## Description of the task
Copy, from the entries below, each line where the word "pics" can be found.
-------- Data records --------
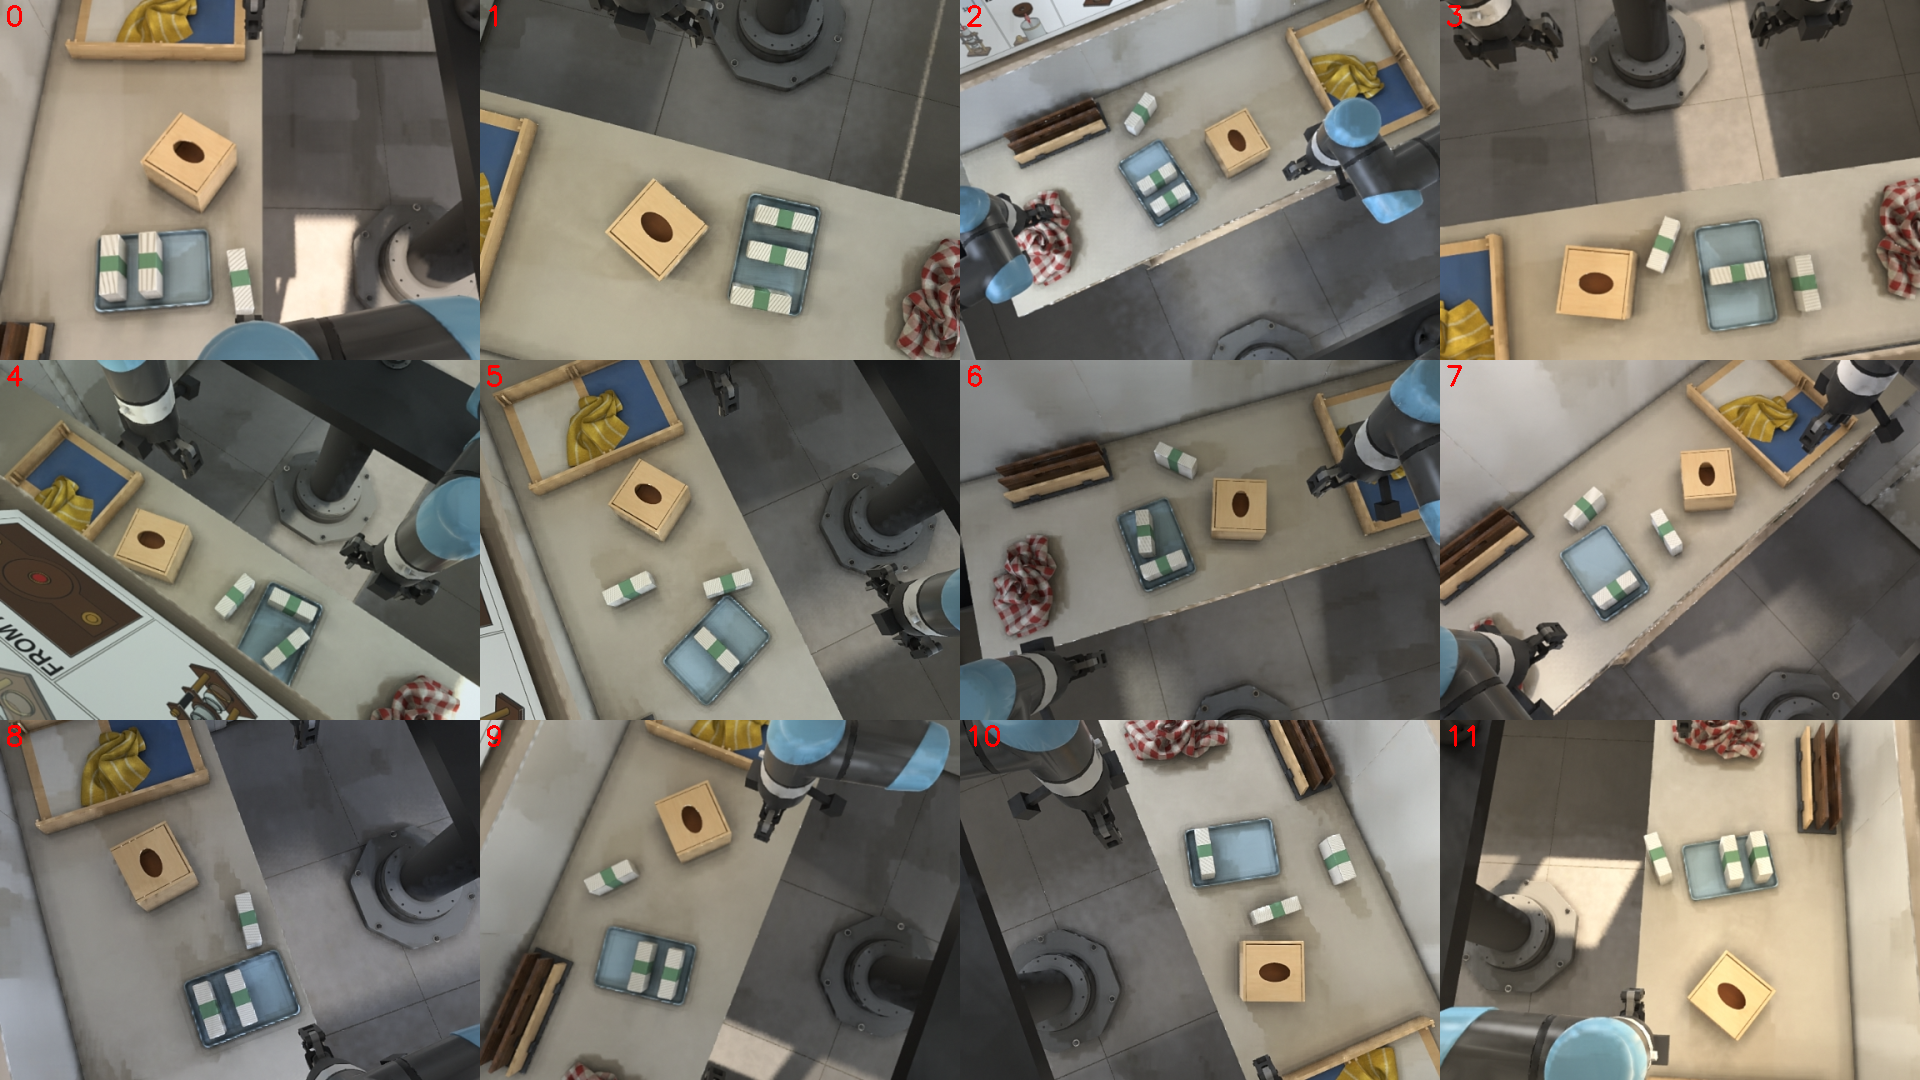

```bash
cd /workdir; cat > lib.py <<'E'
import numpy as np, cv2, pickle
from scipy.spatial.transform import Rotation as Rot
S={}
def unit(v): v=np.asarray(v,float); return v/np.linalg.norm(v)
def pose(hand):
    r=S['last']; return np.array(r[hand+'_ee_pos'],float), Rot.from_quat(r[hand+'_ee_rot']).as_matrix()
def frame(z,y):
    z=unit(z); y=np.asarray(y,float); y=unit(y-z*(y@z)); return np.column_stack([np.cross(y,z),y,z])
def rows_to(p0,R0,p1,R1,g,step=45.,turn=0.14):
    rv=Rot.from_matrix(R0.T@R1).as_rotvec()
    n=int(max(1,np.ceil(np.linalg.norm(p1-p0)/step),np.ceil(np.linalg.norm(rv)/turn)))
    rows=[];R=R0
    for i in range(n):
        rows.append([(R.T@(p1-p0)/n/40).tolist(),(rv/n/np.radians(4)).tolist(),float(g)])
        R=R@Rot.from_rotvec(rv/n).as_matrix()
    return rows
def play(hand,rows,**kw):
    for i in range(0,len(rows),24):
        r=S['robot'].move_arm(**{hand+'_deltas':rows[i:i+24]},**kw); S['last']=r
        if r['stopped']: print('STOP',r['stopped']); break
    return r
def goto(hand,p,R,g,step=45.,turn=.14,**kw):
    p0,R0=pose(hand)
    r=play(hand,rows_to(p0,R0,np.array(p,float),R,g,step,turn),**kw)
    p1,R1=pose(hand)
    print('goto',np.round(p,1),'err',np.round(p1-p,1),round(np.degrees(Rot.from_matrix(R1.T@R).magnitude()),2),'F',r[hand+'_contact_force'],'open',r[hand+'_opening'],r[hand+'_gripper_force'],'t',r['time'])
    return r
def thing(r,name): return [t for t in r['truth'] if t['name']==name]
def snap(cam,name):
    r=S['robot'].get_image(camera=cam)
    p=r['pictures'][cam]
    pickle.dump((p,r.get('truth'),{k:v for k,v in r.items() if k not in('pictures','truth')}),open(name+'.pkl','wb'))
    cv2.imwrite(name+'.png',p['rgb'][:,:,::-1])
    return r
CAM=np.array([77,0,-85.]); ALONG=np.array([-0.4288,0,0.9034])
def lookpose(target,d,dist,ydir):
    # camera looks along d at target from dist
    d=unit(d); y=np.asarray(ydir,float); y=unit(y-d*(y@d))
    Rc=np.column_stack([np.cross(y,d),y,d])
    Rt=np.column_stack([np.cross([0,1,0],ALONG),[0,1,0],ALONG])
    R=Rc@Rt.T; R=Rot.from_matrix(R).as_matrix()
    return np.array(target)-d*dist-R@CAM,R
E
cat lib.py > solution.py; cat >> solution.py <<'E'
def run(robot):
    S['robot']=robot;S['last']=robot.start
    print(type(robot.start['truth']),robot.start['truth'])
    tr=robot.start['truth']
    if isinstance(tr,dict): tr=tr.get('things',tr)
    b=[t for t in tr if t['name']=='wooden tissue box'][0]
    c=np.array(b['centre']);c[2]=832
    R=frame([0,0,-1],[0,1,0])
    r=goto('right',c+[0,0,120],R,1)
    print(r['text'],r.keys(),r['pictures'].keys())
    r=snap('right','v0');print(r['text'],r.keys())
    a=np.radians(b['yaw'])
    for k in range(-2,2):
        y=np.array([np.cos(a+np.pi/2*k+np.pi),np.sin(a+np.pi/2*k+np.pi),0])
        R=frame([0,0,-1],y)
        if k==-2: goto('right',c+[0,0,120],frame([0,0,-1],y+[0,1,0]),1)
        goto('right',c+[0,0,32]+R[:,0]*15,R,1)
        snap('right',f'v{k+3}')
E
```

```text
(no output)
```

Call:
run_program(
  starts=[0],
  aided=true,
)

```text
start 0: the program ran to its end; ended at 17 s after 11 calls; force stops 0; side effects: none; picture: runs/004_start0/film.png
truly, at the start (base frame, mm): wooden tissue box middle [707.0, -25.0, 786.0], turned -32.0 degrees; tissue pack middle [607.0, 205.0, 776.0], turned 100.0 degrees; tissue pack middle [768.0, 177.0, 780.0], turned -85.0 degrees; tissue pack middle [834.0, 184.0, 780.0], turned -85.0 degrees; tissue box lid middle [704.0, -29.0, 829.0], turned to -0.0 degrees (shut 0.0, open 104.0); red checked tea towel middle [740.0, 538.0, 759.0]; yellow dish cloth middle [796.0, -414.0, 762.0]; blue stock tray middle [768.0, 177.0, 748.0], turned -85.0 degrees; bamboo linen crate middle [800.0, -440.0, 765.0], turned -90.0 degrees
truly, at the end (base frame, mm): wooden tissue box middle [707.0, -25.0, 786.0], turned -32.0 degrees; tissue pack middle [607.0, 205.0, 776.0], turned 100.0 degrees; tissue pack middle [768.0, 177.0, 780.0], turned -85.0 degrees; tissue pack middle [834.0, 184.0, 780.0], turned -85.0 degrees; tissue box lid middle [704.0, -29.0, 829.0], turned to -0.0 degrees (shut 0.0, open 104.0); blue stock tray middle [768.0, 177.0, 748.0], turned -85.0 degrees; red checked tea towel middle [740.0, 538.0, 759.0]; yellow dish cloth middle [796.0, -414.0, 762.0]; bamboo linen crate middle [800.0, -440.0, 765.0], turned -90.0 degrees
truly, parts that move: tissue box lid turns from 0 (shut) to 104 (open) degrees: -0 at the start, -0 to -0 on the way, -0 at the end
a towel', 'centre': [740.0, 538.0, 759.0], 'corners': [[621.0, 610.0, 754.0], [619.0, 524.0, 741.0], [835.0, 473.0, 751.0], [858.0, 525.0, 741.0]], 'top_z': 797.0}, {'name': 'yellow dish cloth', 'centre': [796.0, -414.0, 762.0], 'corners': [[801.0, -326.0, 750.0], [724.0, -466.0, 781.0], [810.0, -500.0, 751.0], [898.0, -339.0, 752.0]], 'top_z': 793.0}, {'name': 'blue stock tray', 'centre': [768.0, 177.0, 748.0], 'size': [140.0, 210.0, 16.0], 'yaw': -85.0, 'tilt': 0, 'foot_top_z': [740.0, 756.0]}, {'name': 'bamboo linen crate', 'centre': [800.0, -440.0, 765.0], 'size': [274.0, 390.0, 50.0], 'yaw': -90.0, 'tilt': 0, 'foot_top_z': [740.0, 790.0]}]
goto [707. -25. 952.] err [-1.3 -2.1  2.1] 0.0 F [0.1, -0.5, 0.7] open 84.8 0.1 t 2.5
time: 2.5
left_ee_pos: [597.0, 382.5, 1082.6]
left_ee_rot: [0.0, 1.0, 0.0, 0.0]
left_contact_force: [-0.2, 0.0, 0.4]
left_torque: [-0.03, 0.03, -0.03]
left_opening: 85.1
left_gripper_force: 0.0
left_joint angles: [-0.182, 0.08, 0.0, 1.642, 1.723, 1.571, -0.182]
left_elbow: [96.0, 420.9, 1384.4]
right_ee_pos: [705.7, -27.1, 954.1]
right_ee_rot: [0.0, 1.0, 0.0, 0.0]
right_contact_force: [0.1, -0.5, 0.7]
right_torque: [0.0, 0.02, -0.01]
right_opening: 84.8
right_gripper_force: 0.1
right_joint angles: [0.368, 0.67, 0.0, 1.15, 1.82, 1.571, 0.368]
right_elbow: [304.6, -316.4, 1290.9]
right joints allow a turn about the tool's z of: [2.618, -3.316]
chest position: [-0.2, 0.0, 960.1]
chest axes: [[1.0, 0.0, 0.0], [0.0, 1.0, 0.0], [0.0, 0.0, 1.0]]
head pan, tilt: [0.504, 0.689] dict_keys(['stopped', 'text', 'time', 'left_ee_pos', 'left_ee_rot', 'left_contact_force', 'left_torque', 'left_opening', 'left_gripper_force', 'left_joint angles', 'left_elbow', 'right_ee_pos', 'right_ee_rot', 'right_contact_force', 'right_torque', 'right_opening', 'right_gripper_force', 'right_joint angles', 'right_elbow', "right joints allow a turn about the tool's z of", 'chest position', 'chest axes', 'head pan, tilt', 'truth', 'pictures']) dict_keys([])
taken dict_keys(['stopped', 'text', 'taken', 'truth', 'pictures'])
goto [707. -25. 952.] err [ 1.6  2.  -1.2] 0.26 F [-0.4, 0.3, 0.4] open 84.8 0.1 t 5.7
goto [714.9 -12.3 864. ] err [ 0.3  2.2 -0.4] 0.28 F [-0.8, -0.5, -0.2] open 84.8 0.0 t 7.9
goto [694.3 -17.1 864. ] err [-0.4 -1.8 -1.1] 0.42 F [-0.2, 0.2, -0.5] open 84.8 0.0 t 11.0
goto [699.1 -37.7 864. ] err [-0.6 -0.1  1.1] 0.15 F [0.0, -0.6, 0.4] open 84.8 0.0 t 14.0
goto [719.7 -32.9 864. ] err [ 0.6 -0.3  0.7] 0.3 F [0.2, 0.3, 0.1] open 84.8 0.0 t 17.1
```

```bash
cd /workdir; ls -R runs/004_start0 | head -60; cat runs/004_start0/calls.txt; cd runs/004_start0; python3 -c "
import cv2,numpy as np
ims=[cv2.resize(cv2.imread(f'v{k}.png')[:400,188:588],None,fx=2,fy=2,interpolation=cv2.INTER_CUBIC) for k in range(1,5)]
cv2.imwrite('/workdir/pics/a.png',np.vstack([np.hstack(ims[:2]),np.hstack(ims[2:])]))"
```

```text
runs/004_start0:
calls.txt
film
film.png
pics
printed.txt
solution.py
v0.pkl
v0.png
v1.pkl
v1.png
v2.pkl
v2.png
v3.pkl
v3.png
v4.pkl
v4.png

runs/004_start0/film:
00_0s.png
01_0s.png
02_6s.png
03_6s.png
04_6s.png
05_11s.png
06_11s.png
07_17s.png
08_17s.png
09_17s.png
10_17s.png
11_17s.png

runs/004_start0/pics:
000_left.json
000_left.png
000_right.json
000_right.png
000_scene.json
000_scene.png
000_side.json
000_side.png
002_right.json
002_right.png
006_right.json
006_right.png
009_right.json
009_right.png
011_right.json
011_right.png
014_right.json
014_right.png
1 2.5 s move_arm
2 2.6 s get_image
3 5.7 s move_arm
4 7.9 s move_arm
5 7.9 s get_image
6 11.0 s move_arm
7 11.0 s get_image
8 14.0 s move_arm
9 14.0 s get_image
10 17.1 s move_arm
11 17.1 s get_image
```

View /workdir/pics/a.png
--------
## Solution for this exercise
cv2.imwrite('/workdir/pics/a.png',np.vstack([np.hstack(ims[:2]),np.hstack(ims[2:])]))"
pics
runs/004_start0/pics:
View /workdir/pics/a.png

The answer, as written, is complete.